Extreme sadness. Loss of interest. Lack of passion. Extreme irritability. Mood swings. Sleeping the day away. Crippling lack of motivation. Weight gain. An apparent inability to make decisions. Forgetfulness.

It’s a textbook case of depression.

You might even think it’s "too perfect” to really be depression. I mean, no illness is ever 100% identical to the symptoms laid out on the backlit screen of your computer as you Google whatever is ailing you, right? Yet there it is. This is your life now.

You don’t notice it right away. Maybe you start by breaking your streak of reading a chapter from your latest book every night before bed. Or maybe you give in to a cheat day twice this week. Maybe you snap at your partner when they ask how your day was after work.

But it’s just once, right? It’s not like it’s happening all the time.
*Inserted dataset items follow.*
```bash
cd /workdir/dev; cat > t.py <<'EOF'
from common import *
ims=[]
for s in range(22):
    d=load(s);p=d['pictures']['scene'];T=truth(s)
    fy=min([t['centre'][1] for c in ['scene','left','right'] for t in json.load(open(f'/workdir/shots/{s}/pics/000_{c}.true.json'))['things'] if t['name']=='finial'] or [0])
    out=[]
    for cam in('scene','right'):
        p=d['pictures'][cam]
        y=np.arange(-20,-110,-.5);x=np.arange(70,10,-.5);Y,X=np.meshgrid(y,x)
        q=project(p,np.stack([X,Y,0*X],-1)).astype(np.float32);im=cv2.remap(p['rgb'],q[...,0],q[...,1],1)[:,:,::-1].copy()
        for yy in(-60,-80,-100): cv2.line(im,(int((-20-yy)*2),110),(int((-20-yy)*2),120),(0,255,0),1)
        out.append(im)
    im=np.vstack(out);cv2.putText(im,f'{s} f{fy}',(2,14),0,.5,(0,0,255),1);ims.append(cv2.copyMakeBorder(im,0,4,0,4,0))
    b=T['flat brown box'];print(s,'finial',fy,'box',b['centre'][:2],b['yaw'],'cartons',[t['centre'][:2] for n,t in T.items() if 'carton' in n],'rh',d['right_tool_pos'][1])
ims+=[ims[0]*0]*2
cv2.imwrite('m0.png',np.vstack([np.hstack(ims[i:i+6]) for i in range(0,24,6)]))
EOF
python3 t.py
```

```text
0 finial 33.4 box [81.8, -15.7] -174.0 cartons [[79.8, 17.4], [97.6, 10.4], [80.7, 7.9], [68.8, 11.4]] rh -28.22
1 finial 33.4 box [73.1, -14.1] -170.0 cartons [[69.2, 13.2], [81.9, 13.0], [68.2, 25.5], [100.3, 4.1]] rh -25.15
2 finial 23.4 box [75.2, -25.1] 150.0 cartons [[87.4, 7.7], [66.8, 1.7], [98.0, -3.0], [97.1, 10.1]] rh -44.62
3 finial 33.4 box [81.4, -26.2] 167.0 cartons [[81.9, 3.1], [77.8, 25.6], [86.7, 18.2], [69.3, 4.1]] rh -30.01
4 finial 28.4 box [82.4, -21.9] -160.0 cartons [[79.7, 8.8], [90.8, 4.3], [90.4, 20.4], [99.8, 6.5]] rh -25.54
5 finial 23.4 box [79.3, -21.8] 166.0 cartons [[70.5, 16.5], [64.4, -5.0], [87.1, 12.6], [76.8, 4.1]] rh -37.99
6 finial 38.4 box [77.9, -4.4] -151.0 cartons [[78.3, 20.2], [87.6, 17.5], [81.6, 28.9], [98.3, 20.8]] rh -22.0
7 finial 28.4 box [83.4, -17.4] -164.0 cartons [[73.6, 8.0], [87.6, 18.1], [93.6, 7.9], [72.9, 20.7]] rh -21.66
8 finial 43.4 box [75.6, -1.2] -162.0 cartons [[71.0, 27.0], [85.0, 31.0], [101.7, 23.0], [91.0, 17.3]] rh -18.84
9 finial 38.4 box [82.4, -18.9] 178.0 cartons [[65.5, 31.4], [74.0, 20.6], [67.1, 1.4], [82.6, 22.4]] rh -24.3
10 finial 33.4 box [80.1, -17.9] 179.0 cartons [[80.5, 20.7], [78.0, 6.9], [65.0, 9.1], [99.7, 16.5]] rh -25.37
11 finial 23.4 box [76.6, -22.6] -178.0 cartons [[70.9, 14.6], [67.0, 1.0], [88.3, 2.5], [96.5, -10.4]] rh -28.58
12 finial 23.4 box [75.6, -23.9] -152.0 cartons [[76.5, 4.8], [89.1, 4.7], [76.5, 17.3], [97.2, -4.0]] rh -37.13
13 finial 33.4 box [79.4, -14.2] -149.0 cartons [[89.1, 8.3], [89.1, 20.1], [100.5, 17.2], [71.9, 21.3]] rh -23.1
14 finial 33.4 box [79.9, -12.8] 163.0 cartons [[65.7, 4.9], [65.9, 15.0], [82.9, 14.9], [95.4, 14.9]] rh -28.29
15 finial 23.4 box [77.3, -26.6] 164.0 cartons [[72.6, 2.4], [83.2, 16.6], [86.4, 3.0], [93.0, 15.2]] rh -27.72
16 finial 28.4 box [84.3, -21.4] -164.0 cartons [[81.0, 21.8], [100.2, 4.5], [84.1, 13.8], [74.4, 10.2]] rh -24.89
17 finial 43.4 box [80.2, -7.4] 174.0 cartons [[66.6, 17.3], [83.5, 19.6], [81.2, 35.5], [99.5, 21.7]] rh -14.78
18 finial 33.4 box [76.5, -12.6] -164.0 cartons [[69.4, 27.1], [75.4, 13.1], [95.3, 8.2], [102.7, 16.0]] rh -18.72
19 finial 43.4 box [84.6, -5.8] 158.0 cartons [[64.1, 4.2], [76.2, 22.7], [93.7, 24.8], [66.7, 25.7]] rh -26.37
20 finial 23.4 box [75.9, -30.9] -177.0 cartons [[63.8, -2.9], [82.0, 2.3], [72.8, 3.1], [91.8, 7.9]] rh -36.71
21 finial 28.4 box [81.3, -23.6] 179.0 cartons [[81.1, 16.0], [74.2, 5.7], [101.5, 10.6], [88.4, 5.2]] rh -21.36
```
Until it starts to happen twice, three times a week. Maybe now it’s been three months since you’ve picked up a book. Maybe it’s been six months since you last worked out and you notice your pants are fitting a little more snug than they used to. Maybe you realize you’ve watched tv for six straight hours four nights in a row. Maybe you haven’t washed your sheets for four months.

Maybe you haven’t washed your hair in over a week. And you can’t even dig deep enough to find the energy to get into the shower.

You know you need to. You even want to. You know you’ll feel better once you’re clean — and lord knows you want to feel better. You want this incessant black cloud over your head to go away.

For those precious five minutes at least.

But getting up just seems so hard. The bathroom seems so far away. Standing in the shower and doing something for twenty minutes somehow makes hard labor look like a walk in the park. You catch the problematic comparison in that thought though. You feel like crap about it too. And of course you feel like you can’t tell anyone, because then you’d just be making something out of nothing.

I mean…

It’s just a shower.

It’s just taking the dog around the block.

It’s just dumping a can of cat food into a bowl.

It’s just changing your clothes.

It’s just wiping down the kitchen counters.

It’s just watering a couple plants.

It’s just moving clothes from the floor to the machine.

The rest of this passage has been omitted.